I carabinieri del Reparto Operativo di Agrigento, agli ordini del tenente colonnello Salvo Leotta, e i militari dell’Arma della Compagnia di Cammarata, diretti dal capitano Vincenzo Bulla, con il coordinamento della Dda di Palermo, hanno eseguito una misura cautelare in carcere nei confronti di 3 persone ritenute responsabili di associazione di tipo mafioso. Una quarta è al momento irragiungibile. In manette sono finiti Giuseppe Comparetto, 86 anni, Gaetano Sedita, 70 anni, e Domenico Ligammari, 76 anni. Il quarto soggetto destinatario del provvedimento restrittivo, attualmente all’estero, è Pietro Perzia, 67 anni. Sia per Comparetto che per Ligammari sono stati disposti dal Gip gli arresti domiciliari per l’avanzata età. Altre quattro eprsone del luogo risultano indagate. Il blitz denominato “Alisciannira” colpisce la consorteria mafiosa operante ad Alessandria della Rocca. All’origine dall’attività investigativa l’omicidio di Pietro Chillura, perpetrato il 7 luglio del 2005, all’ingresso del cimitero di Alessandria della Rocca. Il delitto è maturato in un contesto esclusivamente mafioso. Chillura si sarebbe rifiutato di portare a termine un omicidio per conto della locale cosca. Un rifiuto e la manifestata insofferenza alle logiche dell’organizzazione mafiosa e soprattutto per una eventuale collaborazione con la giustizia che la vittima aveva accennato, hanno decretato la sua condanna a morte. Determinante per l’indagine i racconti dei collaboratori di giustizia della provincia di Agrigento, poi riscontrate dai carabinieri, tra il 2008 ed il 2009, e le dichiarazioni dei familiari della vittima, a madre e la sorella, che hanno hanno dato un importante contributo informativo sulla locale cosca mafiosa e di quelle operanti nella Bassa Quisquina. Le due donne sotto protezione da alcuni anni, si trovano attualmente in una località segreta.

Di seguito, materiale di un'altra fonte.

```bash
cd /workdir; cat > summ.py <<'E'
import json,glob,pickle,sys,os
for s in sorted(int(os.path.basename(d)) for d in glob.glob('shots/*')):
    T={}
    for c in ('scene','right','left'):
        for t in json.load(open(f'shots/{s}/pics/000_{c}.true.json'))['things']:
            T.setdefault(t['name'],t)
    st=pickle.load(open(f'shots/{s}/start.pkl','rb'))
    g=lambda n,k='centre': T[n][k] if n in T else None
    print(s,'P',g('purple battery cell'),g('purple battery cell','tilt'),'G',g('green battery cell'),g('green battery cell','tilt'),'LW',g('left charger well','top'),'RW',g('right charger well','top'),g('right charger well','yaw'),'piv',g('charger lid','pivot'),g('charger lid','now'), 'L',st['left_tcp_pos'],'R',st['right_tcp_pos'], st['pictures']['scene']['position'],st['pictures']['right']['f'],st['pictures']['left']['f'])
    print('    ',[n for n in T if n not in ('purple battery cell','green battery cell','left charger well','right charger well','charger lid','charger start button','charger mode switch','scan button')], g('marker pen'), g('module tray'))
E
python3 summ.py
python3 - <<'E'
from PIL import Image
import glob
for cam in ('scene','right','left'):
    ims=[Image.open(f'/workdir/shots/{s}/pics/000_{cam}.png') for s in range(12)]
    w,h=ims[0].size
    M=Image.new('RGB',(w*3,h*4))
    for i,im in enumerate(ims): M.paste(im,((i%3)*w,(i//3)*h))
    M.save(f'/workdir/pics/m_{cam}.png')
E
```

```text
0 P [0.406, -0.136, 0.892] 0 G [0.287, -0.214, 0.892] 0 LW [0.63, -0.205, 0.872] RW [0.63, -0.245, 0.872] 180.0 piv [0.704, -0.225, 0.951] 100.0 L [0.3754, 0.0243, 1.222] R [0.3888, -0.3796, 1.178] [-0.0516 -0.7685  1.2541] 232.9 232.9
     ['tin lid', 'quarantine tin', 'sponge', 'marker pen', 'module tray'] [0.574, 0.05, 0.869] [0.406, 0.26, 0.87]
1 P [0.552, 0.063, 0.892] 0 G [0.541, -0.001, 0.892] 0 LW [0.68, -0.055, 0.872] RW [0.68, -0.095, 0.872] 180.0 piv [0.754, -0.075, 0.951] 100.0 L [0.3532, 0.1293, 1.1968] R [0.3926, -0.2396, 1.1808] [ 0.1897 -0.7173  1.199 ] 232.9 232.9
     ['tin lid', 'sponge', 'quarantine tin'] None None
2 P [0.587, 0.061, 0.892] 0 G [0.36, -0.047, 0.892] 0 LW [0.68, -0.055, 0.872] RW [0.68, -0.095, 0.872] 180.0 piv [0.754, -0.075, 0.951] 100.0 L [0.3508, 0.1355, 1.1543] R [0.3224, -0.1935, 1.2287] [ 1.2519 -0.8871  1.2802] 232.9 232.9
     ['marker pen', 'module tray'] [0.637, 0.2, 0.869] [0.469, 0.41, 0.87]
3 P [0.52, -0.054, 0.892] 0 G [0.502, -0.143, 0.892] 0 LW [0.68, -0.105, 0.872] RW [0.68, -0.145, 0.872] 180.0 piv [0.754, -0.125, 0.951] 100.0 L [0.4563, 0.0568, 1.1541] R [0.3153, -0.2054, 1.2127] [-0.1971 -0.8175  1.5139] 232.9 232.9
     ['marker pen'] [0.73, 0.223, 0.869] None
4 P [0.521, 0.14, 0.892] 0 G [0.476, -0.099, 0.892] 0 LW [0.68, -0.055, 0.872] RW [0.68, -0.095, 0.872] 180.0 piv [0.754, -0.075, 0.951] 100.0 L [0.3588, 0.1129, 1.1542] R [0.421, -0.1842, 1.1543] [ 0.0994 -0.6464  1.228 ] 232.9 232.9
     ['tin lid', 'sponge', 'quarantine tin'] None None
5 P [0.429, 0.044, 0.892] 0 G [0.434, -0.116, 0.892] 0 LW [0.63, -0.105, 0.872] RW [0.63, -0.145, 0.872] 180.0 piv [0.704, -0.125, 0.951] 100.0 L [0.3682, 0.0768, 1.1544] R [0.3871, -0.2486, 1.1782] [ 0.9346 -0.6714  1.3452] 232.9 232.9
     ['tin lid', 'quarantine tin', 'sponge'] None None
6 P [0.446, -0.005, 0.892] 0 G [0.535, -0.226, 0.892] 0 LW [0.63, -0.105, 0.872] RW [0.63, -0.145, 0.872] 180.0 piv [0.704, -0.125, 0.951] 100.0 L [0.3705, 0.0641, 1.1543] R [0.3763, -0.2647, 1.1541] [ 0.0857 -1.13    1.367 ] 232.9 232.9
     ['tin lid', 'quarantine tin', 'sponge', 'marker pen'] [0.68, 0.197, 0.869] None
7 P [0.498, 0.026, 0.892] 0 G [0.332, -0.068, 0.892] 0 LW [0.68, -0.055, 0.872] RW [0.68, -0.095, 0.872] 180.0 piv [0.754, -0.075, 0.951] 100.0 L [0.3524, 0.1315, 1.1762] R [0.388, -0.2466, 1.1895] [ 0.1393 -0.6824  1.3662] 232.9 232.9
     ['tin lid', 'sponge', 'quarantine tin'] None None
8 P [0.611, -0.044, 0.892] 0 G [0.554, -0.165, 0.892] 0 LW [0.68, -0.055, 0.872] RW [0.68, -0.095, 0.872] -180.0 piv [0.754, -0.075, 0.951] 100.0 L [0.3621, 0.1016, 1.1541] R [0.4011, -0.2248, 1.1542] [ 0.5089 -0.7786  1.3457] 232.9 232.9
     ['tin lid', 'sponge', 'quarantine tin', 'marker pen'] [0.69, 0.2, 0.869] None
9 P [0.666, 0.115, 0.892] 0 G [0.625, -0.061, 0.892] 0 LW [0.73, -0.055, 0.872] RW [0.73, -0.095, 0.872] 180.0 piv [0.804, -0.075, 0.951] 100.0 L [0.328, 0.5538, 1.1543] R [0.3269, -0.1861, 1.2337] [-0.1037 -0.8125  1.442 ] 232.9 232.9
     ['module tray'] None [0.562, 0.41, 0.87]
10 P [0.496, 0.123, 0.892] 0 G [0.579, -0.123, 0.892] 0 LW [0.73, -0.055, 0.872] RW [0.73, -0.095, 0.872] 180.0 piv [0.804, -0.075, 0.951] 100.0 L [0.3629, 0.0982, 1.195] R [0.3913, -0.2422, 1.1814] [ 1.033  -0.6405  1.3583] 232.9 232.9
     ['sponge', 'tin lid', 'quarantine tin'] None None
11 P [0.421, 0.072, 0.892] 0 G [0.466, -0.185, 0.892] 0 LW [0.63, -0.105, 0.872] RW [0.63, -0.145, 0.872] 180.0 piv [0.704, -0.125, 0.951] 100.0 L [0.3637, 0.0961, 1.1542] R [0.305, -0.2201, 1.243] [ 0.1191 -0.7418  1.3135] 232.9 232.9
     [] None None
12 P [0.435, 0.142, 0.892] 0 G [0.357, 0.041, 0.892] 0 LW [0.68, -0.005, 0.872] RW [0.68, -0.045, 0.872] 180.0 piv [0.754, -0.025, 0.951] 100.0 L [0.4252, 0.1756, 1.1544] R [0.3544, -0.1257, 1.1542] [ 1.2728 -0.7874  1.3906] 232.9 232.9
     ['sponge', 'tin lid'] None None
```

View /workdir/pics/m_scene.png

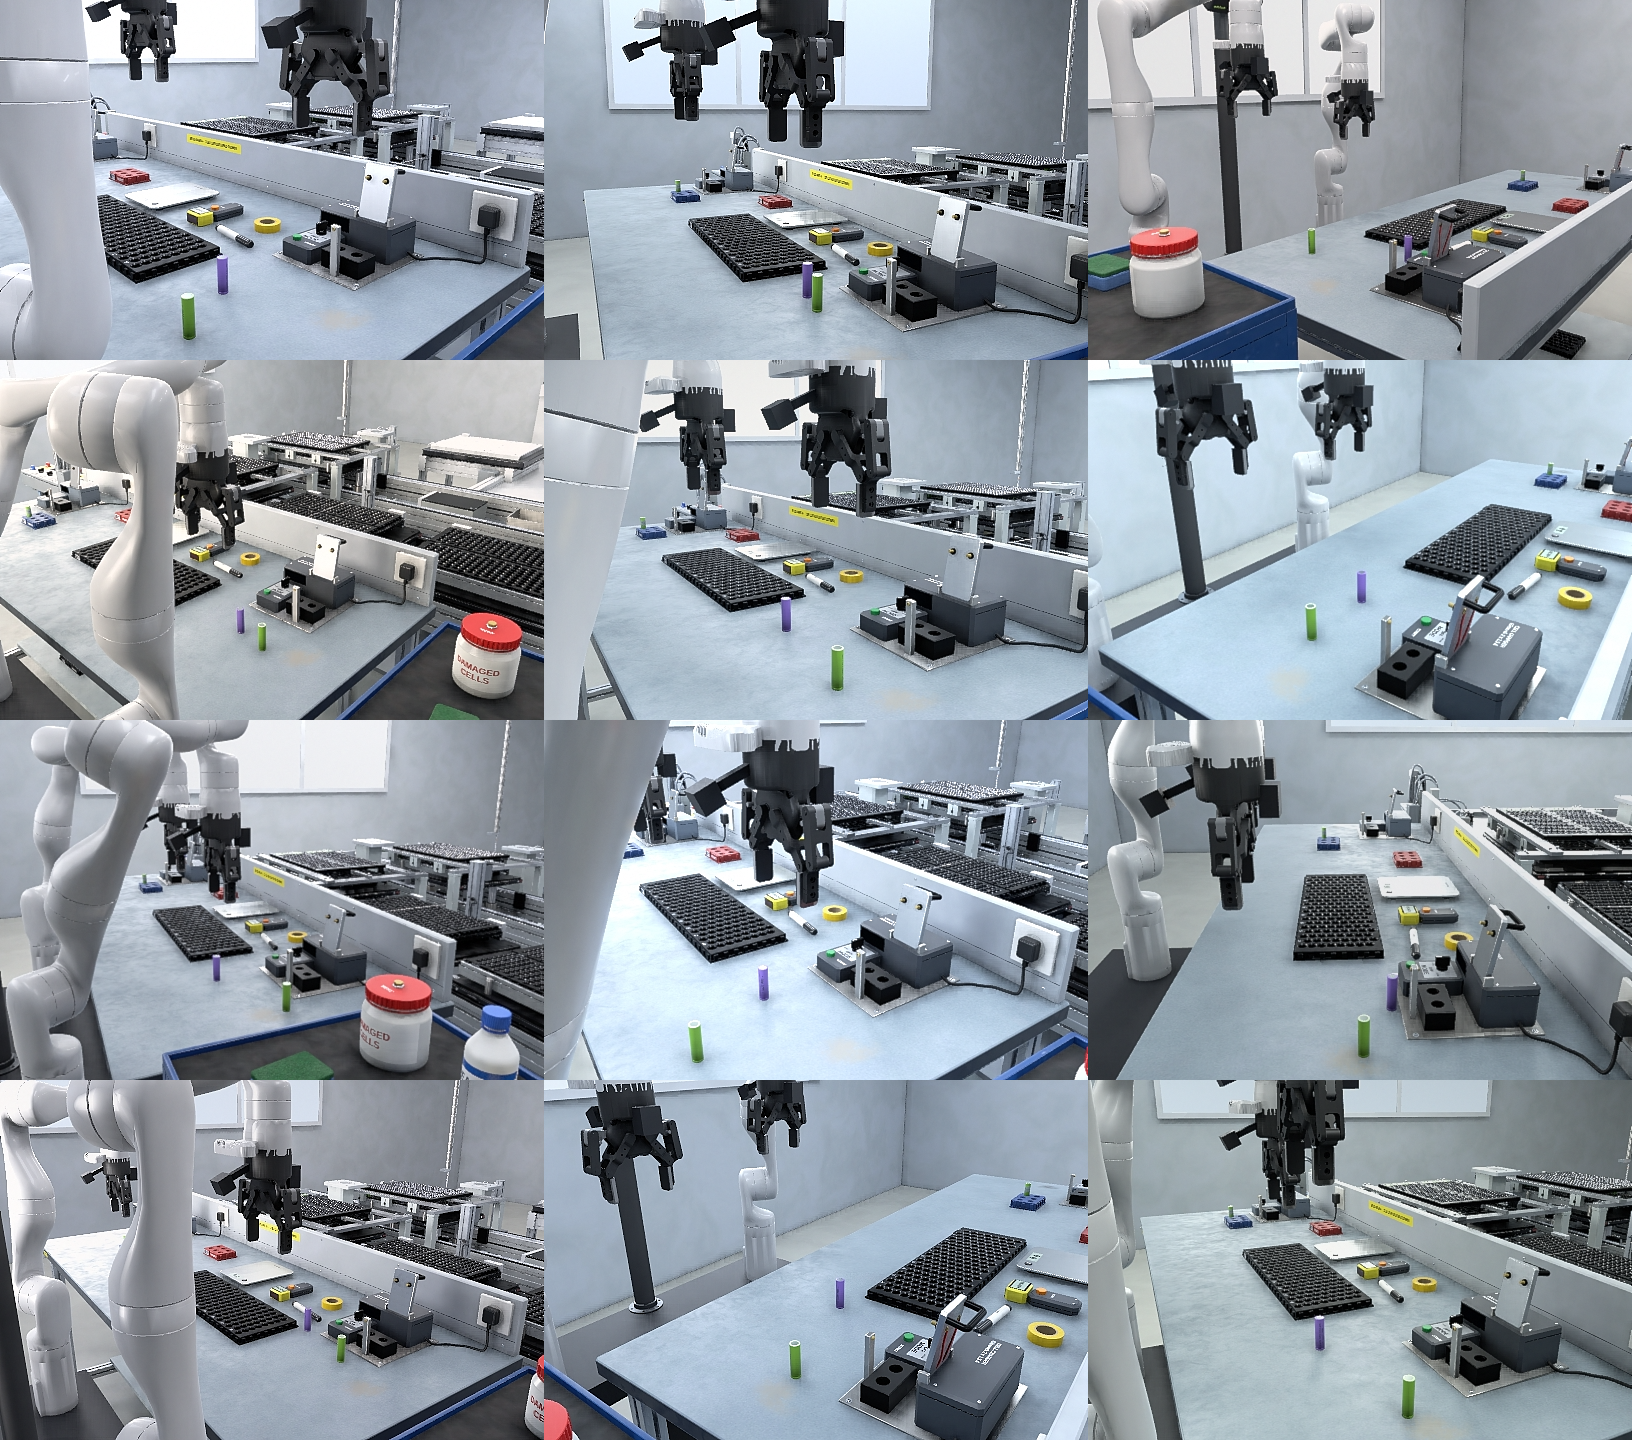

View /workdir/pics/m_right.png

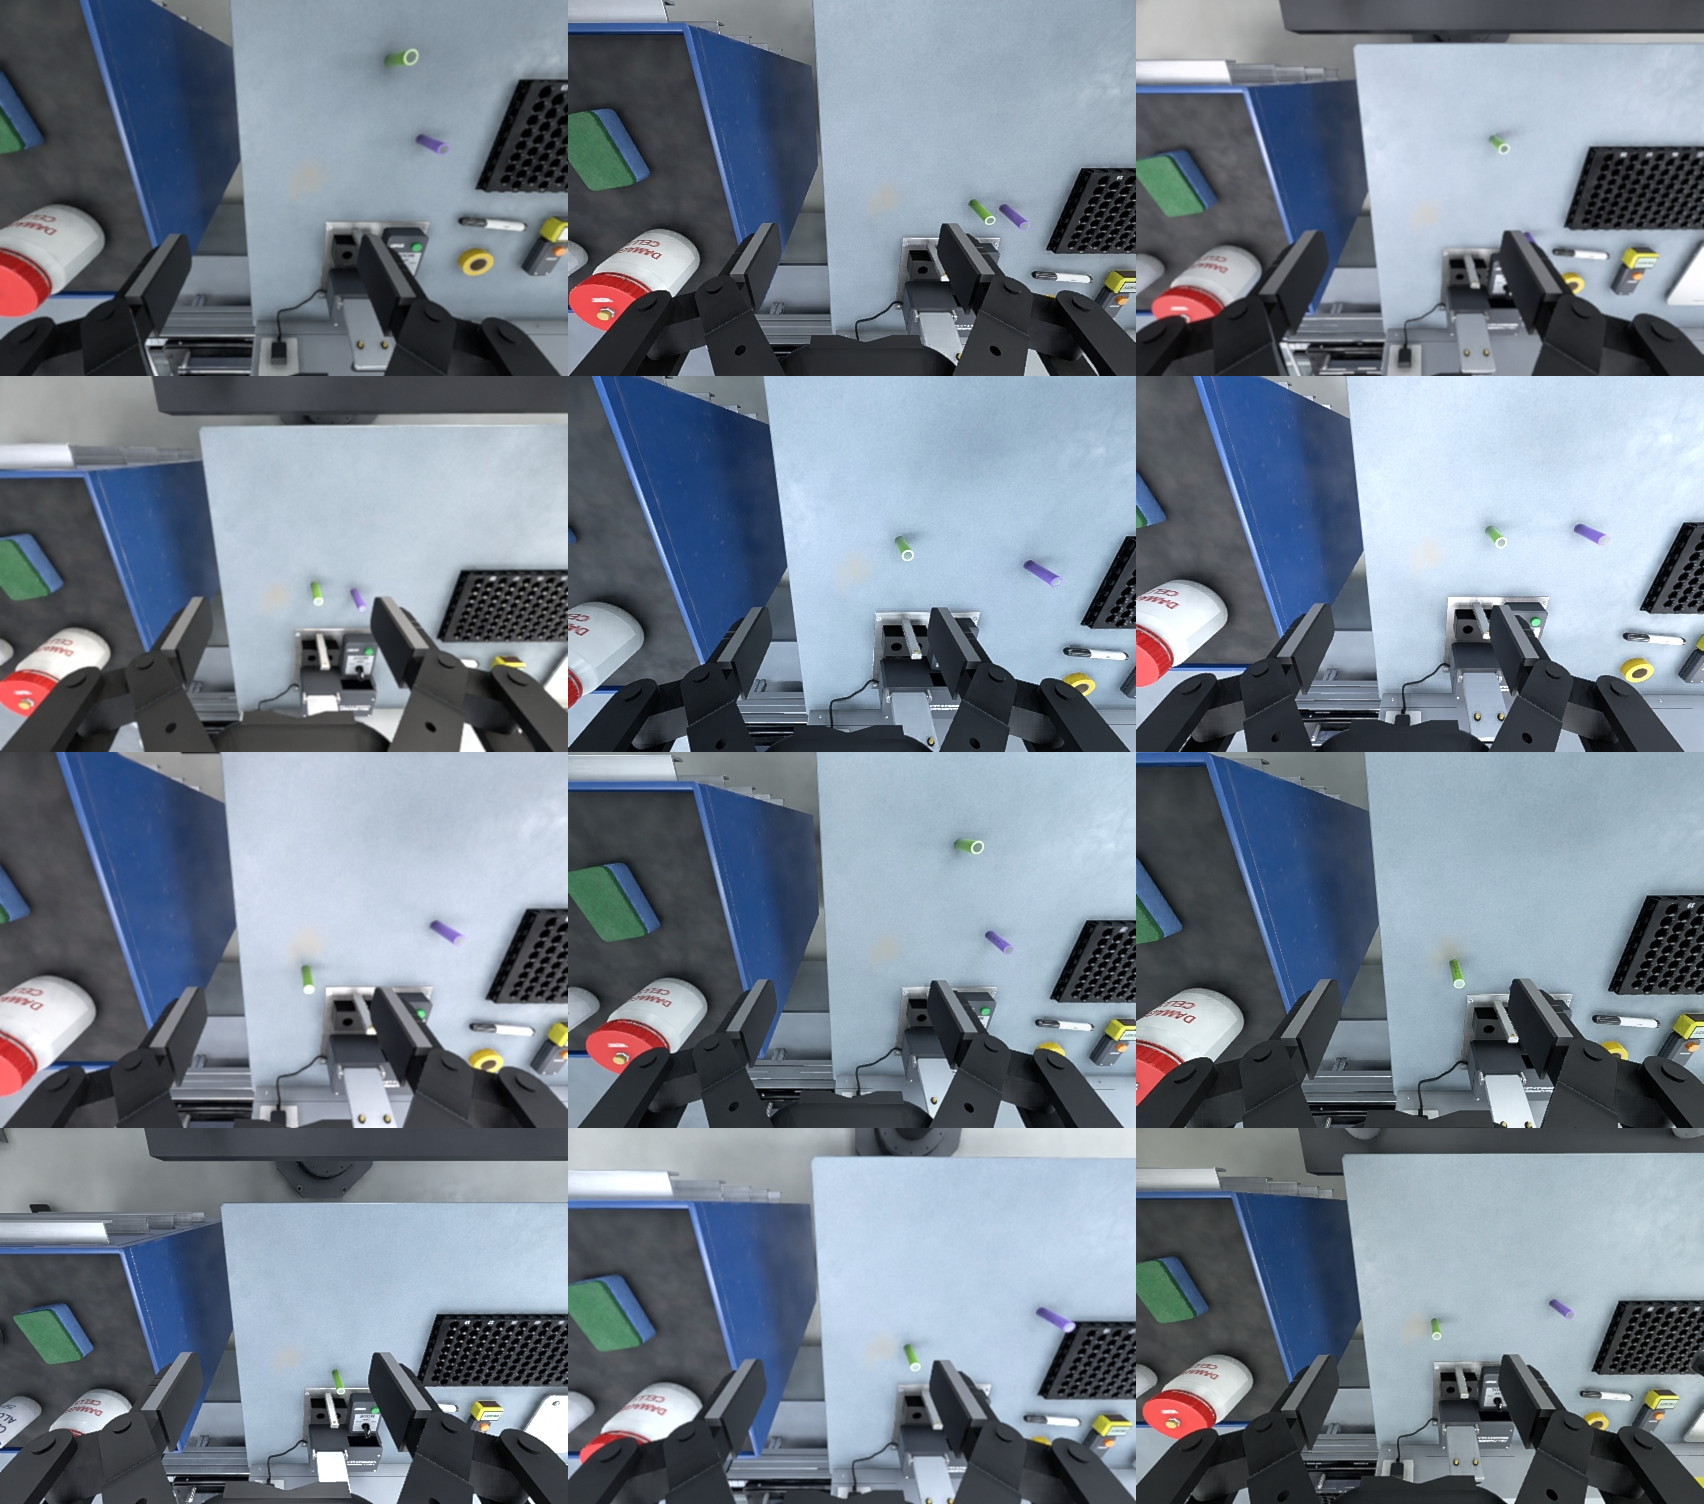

L’omicidio di Pietro Chillura


Pietro Chillura, 58 anni, incensurato, lavoratore socialmente utile per conto del Comune di Alessandria della Rocca venne ammazzato da due sicari con due colpi di lupara. Era appena uscito dalla sua Fiat Punto per prendere servizio al camposanto del paese, quando è stato raggiunto da un primo colpo al fianco. Poi è stato finito con un procedimento prettamente mafioso: una scarica di lupara alla faccia. Le indagini si sono da subito presentati difficili, visto che l’uomo, tranne qualche problemino con alcune donne, aveva sempre rigato dritto. I militari dell’arma per l’omicidio all’inizio delle indagini, oltre alla pista di stampo mafioso, non scartarono il movente passionale per una storia vecchia di 30 anni.